Operazioni soggettivamente inesistenti: per provare l’estraneità dalla frode, non possono richiedersi all’imprenditore controlli ulteriori alla normale prassi degli affari

13/10/2021

Operazioni soggettivamente inesistenti: per provare l’estraneità dalla frode, non possono richiedersi all’imprenditore controlli ulteriori alla normale prassi degli affari
A cura di Chiara Chirico

L’ordinanza della Cassazione n. 27745 del 12 ottobre 2021 segna un punto a favore del contribuente in materia di contestazioni di fatture per operazioni soggettivamente inesistenti, con particolare riferimento alla prova dell’elemento soggettivo della conoscenza o conoscibilità della frode.

Tali riprese, oltre alla dimostrazione della interposizione del soggetto cedente, richiedono all’Amministrazione Finanziaria la prova della partecipazione del cessionario alla frode perpetrata dal cedente o della conoscibilità del disegno evasivo con l’uso della normale diligenza richiedibile all’imprenditore.
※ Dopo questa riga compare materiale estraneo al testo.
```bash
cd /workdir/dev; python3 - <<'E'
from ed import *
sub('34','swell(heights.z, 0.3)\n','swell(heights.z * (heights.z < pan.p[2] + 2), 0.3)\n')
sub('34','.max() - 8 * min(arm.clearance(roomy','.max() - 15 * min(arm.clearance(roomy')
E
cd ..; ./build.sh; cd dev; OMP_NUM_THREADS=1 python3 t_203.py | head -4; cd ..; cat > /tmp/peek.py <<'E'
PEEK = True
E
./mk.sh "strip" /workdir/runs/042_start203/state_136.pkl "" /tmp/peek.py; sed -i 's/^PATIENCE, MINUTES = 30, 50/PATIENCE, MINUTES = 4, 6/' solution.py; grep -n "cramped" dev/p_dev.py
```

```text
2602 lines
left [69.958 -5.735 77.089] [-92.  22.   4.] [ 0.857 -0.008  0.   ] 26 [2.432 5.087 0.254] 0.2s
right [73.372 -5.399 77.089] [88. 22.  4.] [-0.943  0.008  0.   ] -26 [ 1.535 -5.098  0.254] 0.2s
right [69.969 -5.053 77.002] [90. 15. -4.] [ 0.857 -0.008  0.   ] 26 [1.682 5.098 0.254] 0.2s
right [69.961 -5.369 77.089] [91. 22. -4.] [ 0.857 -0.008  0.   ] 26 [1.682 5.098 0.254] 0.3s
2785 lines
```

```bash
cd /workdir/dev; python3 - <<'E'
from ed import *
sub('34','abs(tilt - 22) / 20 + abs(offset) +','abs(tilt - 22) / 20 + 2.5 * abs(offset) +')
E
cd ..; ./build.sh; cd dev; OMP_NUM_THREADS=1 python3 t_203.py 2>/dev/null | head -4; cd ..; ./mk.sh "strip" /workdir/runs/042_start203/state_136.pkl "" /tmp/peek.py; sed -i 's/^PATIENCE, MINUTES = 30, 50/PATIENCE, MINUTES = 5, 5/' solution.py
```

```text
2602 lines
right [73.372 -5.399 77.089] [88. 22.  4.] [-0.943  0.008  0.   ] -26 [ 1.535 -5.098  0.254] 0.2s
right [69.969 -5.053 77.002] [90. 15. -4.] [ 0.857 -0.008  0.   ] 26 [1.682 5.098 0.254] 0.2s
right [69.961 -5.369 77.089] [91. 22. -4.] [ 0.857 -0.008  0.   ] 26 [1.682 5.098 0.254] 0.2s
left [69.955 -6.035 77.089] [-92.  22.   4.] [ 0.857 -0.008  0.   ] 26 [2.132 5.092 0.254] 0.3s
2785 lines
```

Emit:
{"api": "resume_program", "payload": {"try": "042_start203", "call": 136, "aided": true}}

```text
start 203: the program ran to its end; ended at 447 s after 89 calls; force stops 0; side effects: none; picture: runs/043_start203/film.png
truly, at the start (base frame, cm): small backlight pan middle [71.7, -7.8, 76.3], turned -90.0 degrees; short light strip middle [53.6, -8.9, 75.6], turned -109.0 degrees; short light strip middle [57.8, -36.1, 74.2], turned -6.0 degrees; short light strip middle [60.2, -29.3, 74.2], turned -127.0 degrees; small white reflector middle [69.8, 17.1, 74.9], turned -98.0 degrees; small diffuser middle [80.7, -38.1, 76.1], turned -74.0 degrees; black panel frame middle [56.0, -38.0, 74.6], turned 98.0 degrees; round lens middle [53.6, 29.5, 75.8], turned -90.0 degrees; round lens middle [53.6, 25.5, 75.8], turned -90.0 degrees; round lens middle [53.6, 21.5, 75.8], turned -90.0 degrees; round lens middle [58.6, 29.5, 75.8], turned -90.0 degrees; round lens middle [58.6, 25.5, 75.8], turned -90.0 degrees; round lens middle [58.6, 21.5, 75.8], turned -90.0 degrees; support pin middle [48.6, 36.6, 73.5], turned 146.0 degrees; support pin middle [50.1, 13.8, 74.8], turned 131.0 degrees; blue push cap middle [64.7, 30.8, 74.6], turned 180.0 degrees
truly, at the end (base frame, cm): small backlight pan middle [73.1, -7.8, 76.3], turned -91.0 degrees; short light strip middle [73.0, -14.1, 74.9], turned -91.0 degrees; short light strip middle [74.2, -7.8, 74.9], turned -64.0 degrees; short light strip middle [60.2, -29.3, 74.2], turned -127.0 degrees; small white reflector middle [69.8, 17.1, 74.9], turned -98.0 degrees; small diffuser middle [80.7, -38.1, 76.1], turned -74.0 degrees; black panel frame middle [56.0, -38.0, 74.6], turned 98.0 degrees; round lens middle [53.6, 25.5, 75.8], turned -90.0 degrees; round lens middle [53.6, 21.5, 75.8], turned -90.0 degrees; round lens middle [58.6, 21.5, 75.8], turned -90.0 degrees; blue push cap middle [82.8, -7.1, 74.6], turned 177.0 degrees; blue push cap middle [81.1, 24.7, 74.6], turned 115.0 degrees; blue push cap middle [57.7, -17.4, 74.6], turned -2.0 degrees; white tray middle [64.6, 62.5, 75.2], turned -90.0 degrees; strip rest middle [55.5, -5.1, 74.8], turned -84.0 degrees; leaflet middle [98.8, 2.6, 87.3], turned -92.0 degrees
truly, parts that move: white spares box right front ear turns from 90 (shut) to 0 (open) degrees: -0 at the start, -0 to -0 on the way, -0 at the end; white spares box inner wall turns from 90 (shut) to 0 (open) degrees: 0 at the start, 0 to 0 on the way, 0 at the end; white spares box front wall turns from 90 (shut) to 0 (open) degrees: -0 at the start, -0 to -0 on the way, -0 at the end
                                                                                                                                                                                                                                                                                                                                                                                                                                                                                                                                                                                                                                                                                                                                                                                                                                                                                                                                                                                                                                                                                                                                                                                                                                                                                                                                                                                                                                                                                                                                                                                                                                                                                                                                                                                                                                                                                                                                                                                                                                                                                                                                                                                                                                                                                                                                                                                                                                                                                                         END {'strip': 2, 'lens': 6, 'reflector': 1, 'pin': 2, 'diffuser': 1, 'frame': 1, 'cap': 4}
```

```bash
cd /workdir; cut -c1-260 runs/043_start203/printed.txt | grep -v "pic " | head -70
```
Da tempo la Corte di Giustizia UE e la Cassazione hanno chiarito che la prova contraria da parte del contribuente scatta solo dopo che l’Ufficio abbia dimostrato la conoscibilità in astratto della frode, anche mediante presunzioni purché fondate su elementi gravi precisi e concordanti e non su meri indizi.  

Ciononostante, le Commissioni tributarie hanno spesso invertito i fattori facendosi persuadere del coinvolgimento del contribuente dalla mera allegazione di circostanze indiziarie inerenti la posizione del cedente che avrebbero dovuto dissuadere un imprenditore accorto dal dare corso a rapporti commerciali, facendo ricadere su di questi la prova di aver esperito indagini che vanno ben oltre la normale prassi degli affari.

In questa occasione, la Suprema Corte fissa criteri di maggior rigore quanto al contenuto della prova a sostegno della connivenza dei contraenti che non può ridursi all’allegazione di circostanze indiziarie, per superare le quali il contribuente sarebbe obbligato ad effettuare indagini sul proprio contrente che difficilmente verrebbero poste in essere anche dall’imprenditore accorto; l’effetto delineato dalla Corte sarebbe che “gli imprenditori sarebbero eccessivamente timorosi e potrebbero essere indotti a non rischiare, decidendo di non concludere molti affari, con grave nocumento per i traffici commerciali e quindi per l’economia in generale”.  

L’ordinanza è di interesse poiché si presenta come monito rispetto ad un modus procedendi che rischia di allontanarsi dall’obiettivo di contrastare l’evasione, per finire con l’intralciare gli affari, specie in questo delicato momento storico.